Então você conclui, por interpretação das instruções, que o fogo médio seria uma temperatura inferior aos 180° citados. Faz sentido: você preaquece em fogo alto porque vai assar em fogo médio. Se fosse preaquecer em fogo médio e assar em fogo baixo você demoraria metade da noite, pois a 90° nem se ferve água, a menos que você viva na Bolívia.
Quarenta minutos depois a sua fome já está negra e a pizza deve estar pronta. Você abre a porta do forno, testa com o garfo e a merda do queijo está mais firme que aquela massa de pão que você foi amassar e precisou pedir ajuda do vizinho para livrar as mãos. Depois de xingar mentalmente você resolve esperar mais cinco minutos, e a droga do queijo, que só podia ser feito do leite de uma vaca chifruda, continua tão firme que se fosse em formato de projétil você poderia usar como munição. Você fecha o forno mais cinco minutos e o raio do queijo parece um russo que acabou de nadar num lago congelado. A essa altura você está xingando a vaca e todos os seus ancestrais. Resolve deixar a pizza no forno por dez minutos, e quando volta a porcaria do queijo mal começou a derreter e a casa está empestada com um cheiro de plástico queimado.

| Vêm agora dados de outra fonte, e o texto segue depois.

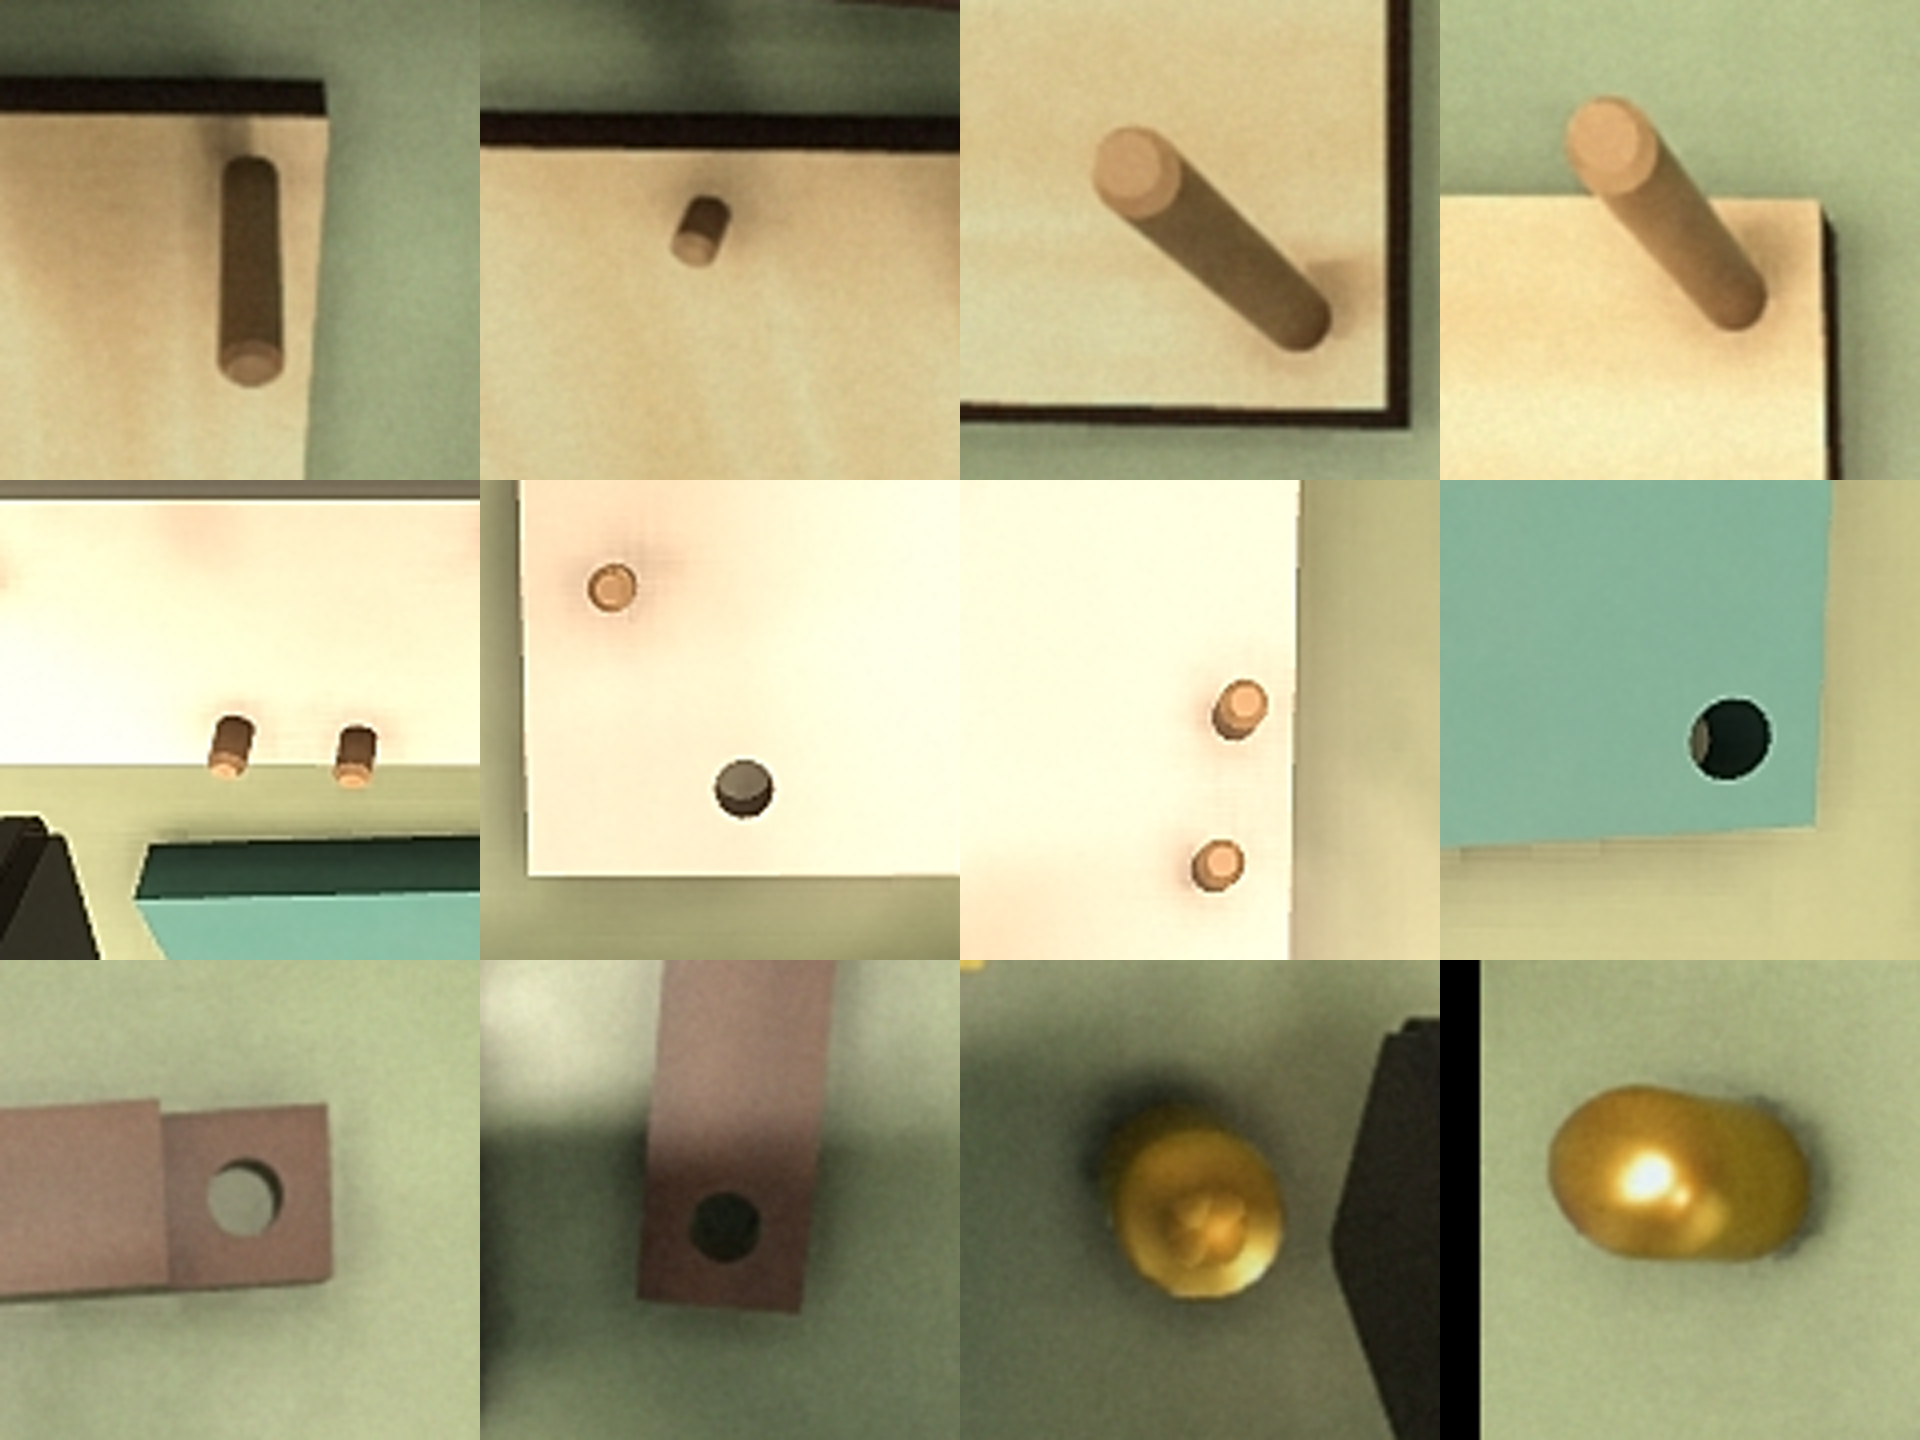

Você retira a pizza do forno para comer mesmo assim, vê que está meio crua por cima, ainda congelada por baixo do recheio, ressecada nas bordas e grudou no protetor de isopor que você esqueceu de tirar antes de pôr no forno.
Da vez seguinte em que você tenta assar uma pizza você resolve ser mais esperto. Preaquece o forno a 90° (“fogo baixo”) para assar a 180° (“fogo médio”). Nem passa pela sua cabeça preaquecer a 180° para assar em 260°, talvez por receio de que algum diabrete se instale no seu forno achando que é quitinete, já que o inferno decididamente anda cheio.
Então você deixa o forno “preaquecido” e coloca a pizza por quarenta minutos. Quando volta e abre a porta, a massa esturricou, o maldito queijo não derreteu por inteiro e o tal diabrete lhe pede licença e fecha a porta do forno na sua cara.
Achei o tom do texto muito leve ao mesmo tempo que compartilhei do fervor da pregação.
A superanálise do mundano é o que funciona perfeitamente para mim nesse texto. O que é meio obsessivo,mas também trás o aspecto divertido.
Obrigado pela recomendação. Vou deixar a aba aberta com o blog e assim que tiver tempo livre ler mais.